The New York Times
Steaks, Chops, Roasts and Ribs: By the Editors of Cook's Illustrated Magazineby Cook's Illustrated, Carl Tremblay (Photographer), John Burgoyne (Illustrator)
Meat May be America's Favorite Main Dish, but it still provokes plenty of questions. Are prime steaks worth the extra money? Can you make real barbecue at home? Is there a good way to keep pork chops from drying out as they cook? What's the secret to a foolproof holiday ham? If you have ever wondered about the best way to cook a particular cut of meat, then you will find Steaks, Chops, Roasts, and Ribs indispensable. Packed with more than 300 recipes, this book represents the cumulative experience and knowledge of the test cooks and editors at America's Test Kitchen. Have you ever spent $50 on prime rib only to ruin the roast at home? Have you ever made a pot roast that was tough, a steak that was charred on the outside and raw on the inside, or a beef stew that tasted no better than a can of Dinty Moore? We've tested (and retested) just about every technique, ingredient, and piece of equipment imaginable to produce reliable recipes that should work the first time -- and every time. As we like to say, we roasted 32 cuts of prime rib so you don't have to.
Detailed instructions and hundreds of step-by-step drawings will help to guarantee your success. Illustrated tutorials take you through the process of making a pan sauce, stir-frying, roasting on the grill, and more. Steaks, Chops, Roasts, and Ribs is also packed with the kind of no-nonsense ingredient tastings and equipment ratings that make the Best Recipe books so useful. We tell you which skillets, roasting pans, instant-read thermometers, and chef's knives to buy -- and which ones to avoid. You will learn whether expensive sea salts are worth the money as well as why chicken broth is a better choice than beef broth in most meat stews.

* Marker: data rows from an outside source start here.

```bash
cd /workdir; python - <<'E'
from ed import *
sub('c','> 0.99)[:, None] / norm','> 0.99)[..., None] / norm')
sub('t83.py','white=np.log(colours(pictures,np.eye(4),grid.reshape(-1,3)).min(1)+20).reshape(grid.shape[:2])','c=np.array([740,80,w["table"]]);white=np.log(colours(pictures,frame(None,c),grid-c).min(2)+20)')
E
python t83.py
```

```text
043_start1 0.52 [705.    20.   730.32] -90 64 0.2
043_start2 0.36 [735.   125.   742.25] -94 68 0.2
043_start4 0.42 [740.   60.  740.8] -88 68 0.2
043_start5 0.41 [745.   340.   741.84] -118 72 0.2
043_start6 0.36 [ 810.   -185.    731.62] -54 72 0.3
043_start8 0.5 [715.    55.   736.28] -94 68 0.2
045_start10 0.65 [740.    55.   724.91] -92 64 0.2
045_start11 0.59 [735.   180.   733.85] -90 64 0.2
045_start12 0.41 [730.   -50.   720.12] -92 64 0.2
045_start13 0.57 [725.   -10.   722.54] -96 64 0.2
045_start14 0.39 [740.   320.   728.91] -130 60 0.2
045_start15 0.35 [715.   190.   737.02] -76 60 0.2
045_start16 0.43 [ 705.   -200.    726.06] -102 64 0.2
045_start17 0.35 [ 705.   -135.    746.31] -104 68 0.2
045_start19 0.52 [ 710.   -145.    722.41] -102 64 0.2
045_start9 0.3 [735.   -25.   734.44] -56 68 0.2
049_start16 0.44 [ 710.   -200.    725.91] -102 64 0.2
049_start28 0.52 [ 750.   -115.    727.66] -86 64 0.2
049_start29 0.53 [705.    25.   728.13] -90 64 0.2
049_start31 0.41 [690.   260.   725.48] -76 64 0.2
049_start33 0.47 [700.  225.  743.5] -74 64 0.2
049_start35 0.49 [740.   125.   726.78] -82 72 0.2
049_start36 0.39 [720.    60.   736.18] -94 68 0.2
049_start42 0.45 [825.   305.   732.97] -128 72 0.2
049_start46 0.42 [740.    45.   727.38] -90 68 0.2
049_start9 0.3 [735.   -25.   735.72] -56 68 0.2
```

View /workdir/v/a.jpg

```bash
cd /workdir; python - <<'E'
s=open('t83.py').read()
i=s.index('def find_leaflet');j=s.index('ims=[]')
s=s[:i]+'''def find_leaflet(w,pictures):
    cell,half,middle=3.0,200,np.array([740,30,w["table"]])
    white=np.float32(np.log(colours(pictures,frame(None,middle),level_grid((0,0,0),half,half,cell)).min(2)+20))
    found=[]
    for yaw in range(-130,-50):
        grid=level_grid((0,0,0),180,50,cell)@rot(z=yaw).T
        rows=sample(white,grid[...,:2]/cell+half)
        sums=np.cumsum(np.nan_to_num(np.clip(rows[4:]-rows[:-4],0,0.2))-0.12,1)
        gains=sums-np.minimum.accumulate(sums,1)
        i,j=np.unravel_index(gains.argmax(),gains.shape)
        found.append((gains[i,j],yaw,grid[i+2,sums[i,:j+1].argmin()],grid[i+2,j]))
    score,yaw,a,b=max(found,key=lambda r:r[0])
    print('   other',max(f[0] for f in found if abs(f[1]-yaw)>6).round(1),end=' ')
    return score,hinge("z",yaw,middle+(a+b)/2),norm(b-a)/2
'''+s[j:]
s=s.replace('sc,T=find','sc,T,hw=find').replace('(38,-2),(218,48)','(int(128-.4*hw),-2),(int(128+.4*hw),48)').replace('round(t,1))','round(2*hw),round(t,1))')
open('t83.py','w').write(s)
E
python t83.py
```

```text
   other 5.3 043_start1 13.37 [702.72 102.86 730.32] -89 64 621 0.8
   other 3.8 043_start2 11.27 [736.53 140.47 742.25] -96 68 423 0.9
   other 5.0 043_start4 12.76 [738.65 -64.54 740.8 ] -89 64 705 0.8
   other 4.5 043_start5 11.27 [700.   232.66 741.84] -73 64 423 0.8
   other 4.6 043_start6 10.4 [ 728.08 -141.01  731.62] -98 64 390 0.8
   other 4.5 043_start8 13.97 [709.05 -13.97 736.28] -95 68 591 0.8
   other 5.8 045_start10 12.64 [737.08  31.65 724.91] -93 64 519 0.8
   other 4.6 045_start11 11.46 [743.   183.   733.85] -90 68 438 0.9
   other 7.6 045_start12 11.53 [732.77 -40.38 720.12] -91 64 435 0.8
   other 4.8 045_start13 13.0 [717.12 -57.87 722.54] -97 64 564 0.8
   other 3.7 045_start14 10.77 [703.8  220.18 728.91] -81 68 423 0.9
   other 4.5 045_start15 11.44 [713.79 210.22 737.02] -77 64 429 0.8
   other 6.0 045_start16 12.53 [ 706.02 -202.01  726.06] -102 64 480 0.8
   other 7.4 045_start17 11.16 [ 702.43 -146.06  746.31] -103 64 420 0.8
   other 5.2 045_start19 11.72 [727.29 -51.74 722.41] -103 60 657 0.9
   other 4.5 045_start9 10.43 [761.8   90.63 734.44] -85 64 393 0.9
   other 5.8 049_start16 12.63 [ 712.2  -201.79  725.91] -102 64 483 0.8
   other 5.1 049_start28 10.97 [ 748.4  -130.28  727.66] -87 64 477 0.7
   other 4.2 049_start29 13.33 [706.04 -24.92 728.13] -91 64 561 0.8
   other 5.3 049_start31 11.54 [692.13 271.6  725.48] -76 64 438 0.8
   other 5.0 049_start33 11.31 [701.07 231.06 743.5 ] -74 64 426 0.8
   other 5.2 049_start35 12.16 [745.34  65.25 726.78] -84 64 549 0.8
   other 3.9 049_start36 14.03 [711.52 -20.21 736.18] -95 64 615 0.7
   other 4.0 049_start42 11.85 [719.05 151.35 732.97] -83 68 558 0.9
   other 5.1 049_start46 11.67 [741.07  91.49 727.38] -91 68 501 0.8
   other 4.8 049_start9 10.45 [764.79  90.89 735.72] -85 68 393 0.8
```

Steaks, Chops, Roasts, and Ribs begins at the market, where many people make their first mistake. Knowing what cut to buy for a given recipe and then finding that cut in your local supermarket or butcher shop can be an obstacle to success. The same cut of meat that works beautifully in a stew might fail miserably on the grill. And, to make matters worse, the labeling in most markets is either nonexistent or inconsistent. To solve these problems, we've created a 16-page illustrated (and opinionated) guide that will tell you all you need to know about buying meat. Included in this valuable guide are precise, hand-drawn illustrations that will help you identify 70 of the most popular cuts of beef, pork, lamb, and veal and learn their various alternate names so you can interpret the labels in the supermarket. Detailed (and honest) tasting notes describe the pros and cons of each cut, and our unique rating system ranks each cut for flavor and cost. We even tell you which cuts are not worth the money or bother -- something you'll never hear from your butcher. At America's Test Kitchen, we don't mince words and won't hesitate to pronounce a cut of meat, a cooking technique, or a piece of equipment utterly worthless.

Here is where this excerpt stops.